Over the years, Charmaine says her father would regularly expose himself to her, come into the bathroom when she was showering, or pull off her towel when she came out of the bathroom. Sometimes he took photographs of her partially dressed, and he and her brothers would laugh at her.

She says ‘I remember finding the photographs later and feeling so horrible’.

He would buy her inappropriate gifts, including erotic underwear and t-shirts with sexualised slogans that she didn’t understand at the time. She recalls feeling very embarrassed and he would laugh at her and call her ‘prudish and Victorian’. 

She remembers him taking her out sometimes and telling people she was his girlfriend. Her mother never intervened to protect her, and sometimes even blamed Charmaine for her father’s behaviour. At times, he would threaten to commit suicide and her mother would say it was Charmaine’s fault. 

As a young teenager, Charmaine’s schoolwork started to deteriorate and she would truant and run away from home. ‘My school reports got worse and worse … I remember feeling so depressed’ she says. 

On one occasion when the police found her and took her home, her mother hadn’t noticed she had gone missing. No one asked why she had run away.

When she was 15, the family went on holiday and an adult male started paying attention to Charmaine and buying her drinks in a bar. Her parents left her with this man and went to bed. He invited her to his room and sexually assaulted her. ‘I was so naive’ she says. 

She told him she was 15 and he begged her not to tell anyone what he had done.

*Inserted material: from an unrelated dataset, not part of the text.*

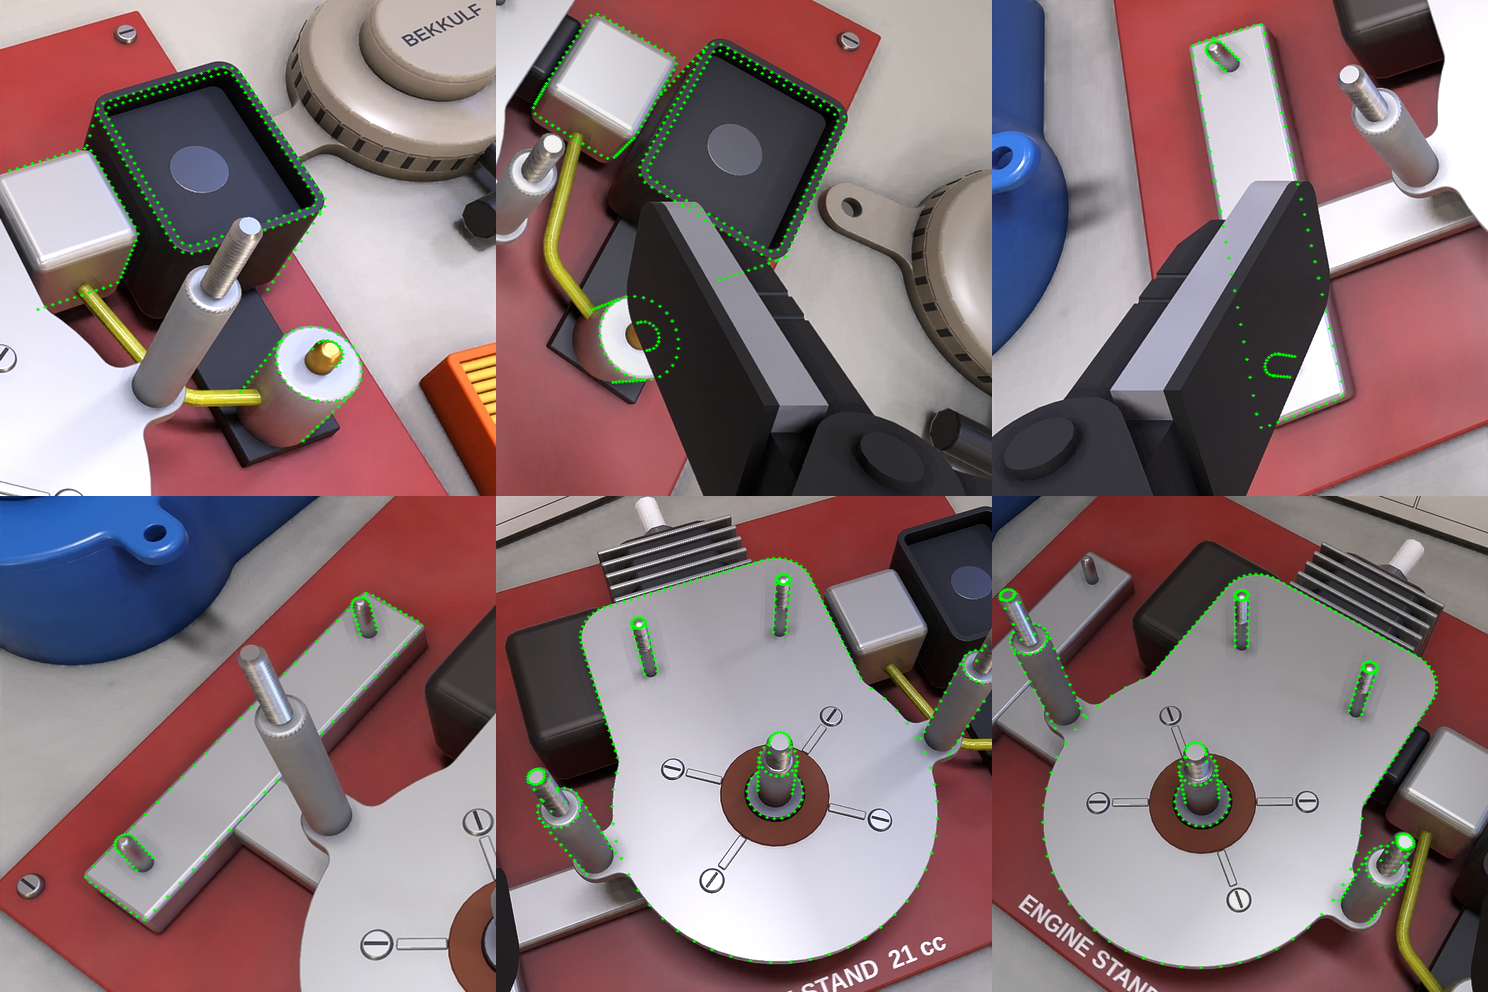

Charmaine did tell her parents but her father laughed and made a joke about it. She remembers the assault left her feeling afraid of men, and that ‘growing into a young woman was very dangerous’. She spent the rest of the holiday hiding and hoping she would not see the man again. 

She has self-harmed and attempted suicide several times, and is a recovering alcoholic. She says ‘The 12-step program is the best thing I ever did’.

Charmaine would like to see consideration given to how children of parents who move a lot, such as those in the armed forces, can access support. ‘I went to 12 different schools; it was chaotic’ she says.

She is now married with children, and says that support from her husband and family has enabled her to move on and recover from alcoholism and the impact of the abuse.